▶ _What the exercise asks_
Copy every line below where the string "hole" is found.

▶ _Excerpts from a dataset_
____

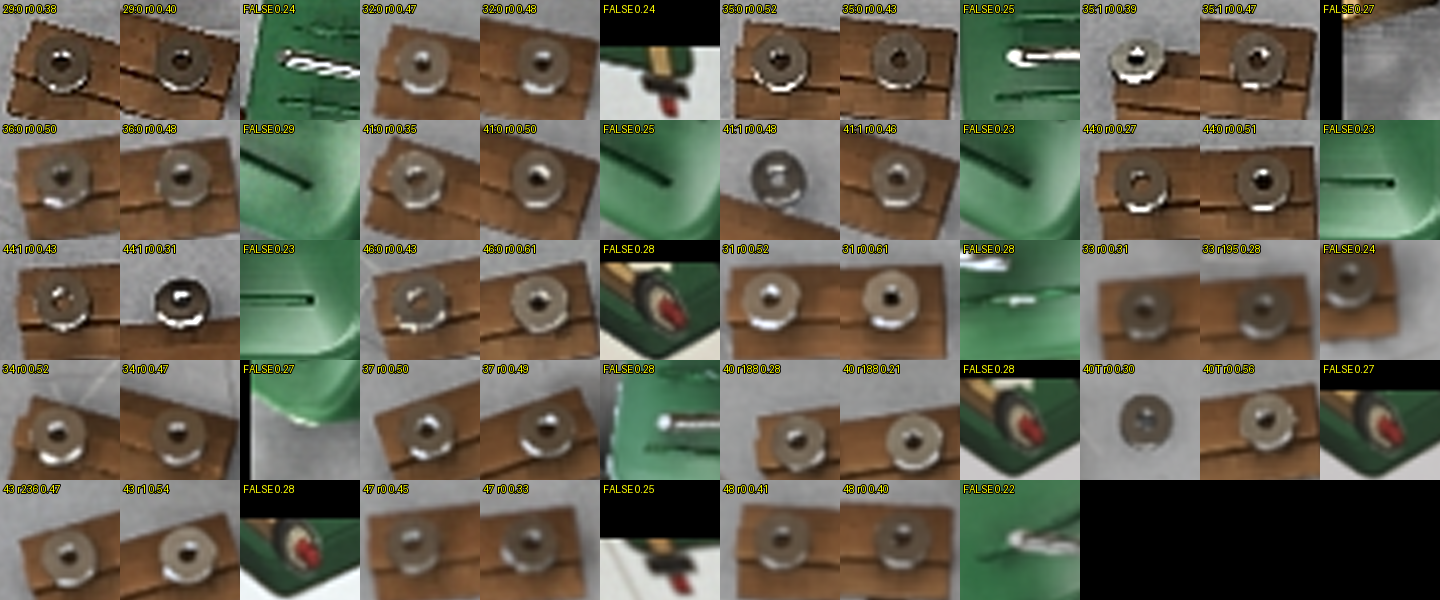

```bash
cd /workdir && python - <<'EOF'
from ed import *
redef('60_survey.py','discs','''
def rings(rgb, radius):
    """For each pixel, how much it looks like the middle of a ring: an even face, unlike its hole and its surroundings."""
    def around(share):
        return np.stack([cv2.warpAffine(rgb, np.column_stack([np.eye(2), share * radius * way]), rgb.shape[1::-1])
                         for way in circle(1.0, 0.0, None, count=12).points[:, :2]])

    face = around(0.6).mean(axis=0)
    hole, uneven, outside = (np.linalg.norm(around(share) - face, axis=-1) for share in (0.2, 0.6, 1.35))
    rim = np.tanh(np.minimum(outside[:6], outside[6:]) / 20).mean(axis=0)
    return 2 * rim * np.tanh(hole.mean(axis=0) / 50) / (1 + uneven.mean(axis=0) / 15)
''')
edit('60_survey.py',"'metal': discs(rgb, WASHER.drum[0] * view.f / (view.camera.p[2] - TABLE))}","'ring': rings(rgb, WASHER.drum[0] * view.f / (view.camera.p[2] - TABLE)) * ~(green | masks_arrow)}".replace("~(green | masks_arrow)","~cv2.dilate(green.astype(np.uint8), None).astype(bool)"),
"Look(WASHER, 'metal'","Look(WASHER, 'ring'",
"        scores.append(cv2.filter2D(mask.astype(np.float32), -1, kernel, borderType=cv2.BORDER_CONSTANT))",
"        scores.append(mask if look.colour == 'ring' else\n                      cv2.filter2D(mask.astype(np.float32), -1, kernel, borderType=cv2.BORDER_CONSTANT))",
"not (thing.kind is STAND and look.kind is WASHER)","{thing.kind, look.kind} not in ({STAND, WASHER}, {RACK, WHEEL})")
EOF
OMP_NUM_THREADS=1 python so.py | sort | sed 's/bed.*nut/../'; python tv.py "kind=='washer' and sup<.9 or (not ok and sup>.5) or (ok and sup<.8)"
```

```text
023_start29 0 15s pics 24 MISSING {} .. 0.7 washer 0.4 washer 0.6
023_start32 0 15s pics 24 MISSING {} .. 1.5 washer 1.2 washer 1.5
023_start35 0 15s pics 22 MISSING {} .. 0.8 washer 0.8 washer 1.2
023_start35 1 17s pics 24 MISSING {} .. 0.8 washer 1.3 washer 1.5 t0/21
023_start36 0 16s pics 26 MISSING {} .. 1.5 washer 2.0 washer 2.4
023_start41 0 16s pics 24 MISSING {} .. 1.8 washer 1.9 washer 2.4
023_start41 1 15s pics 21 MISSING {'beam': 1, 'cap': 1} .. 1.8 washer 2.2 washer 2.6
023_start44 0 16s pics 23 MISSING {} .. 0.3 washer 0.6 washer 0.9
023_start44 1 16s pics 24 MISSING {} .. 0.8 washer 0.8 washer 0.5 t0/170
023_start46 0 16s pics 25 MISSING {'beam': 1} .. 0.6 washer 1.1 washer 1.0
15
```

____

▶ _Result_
    """For each pixel, how much it looks like the middle of a ring: an even face, unlike its hole and its surroundings."""
    hole, uneven, outside = (np.linalg.norm(around(share) - face, axis=-1) for share in (0.2, 0.6, 1.35))
    return 2 * rim * np.tanh(hole.mean(axis=0) / 50) / (1 + uneven.mean(axis=0) / 15)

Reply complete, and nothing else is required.